We looked into leasing a solar system, it is all the rage here now. Get panels installed and sign a 20 year lease for a fixed price. One catch is that the power generated can only be a percentage based on your previous use, which means not a lot is going back into the grid. Especially in high use months.

I don’t think the leasing options I’ve seen are very good deals. I bought my system outright and it paid for itself in about 8 years, so I was happy with that. If we hadn’t sold the house, I would have looked into batteries as well.

Rooftop solar isn’t going to drive a grid, but it sure can be part of the solution.

There have been cases here of people having the sale of their home fall thru because of a solar lease. I am not sure why (other than cost) that would matter but it has happened.

You should always buy rather than lease if you can afford it. And batteries are now being offered with some of the leases, my neighbors lease came with one. It will power a couple pre-determined circuits in a power outage. That could be big in some areas.

That’s weird. It reminds me of when we sold that house. We sold to a young couple buying their first house. I spent some time showing them the system, how it worked, etc, but the wife kept asking if they could shut it off if they didn’t want to use it. I never really understood what she was asking. I mean, it was there, stuck on the roof, collecting solar radiation and generating electricity. It’s not like you had to add gasoline or stoke the fire occasionally. It was basically part of the house. To me it was like asking can we turn off the doors if we don’t like them?

Edit: of course, those were the same people who made me hire a pool company to send a diver into the deep end and replace the drain in the floor of the pool with an anti-suction drain. I understood the safety concern in the abstract, but the pool was ten feet deep, and no child was ever going to be trapped by the flow of water through that drain. God himself couldn’t get down there without a real struggle.

Yeah, they do. Countries are big. And they have lots of unused space for wind and solar farms, even in densely settled nations. Consider the vast wastelands caused by strip mining in central europe, for example. And England isn’t wall-to-wall villages, either, though it’s admittedly got to focus more on offshore for wind farms. But rooftops throughout the world can be profitably used for solar power, even in cloudy countries.

Rooftop solar is fine, but windfarms, solar plants, hydroelectric and tidal power stations are environmental disasters. The only way to get the energy the future is going to need without laying waste the environment is to go nuclear.

I don’t even know what this means.

If only “keep Earth habitable” weren’t such a radical, politically unpalatable position.

It’s not unpalatable to Dems.
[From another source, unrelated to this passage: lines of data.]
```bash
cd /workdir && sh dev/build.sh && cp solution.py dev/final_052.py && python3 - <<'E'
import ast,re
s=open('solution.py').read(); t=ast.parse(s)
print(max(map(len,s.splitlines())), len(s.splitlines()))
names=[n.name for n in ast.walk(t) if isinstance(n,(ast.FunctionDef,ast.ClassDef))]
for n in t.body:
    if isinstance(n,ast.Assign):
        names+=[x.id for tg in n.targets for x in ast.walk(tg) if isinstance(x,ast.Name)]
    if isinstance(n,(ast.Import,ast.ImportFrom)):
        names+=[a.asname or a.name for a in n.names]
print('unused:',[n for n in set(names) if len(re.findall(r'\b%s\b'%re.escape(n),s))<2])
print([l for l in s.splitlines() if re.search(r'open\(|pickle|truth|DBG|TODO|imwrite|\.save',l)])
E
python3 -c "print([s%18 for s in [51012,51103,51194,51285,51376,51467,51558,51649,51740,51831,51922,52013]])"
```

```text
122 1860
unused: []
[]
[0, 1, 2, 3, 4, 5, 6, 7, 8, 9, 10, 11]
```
But for the narrow purpose of getting a Democrat elected, climate change isn’t the most important issue for people. Maybe it should be, but it simply isn’t.

The party (and the eventual nominee) need to be attuned to the priorities of the voters. For most voters, the top item will be healthcare, economic justice, college costs, or something other than climate plans.

Email server management became a top issue in 2016*. How did that happen?

IOW, Dems/the left need to learn how to make an issue a top issue if voters do not inherently view it as such.

(*I know in reality that that was a backdoor for “we can’t trust her.”)

Yeah, it’s called leadership!

In any case, if that’s the realistic state of our politics, I may still freely state that the realistic state of our politics is madness. Maybe Cockroach Herodotus will put it in his book.

France mandated this for new construction in commercial zones in 2015. A quick Google search found this article that makes it seem like it’s effective, and on its way to meeting targets.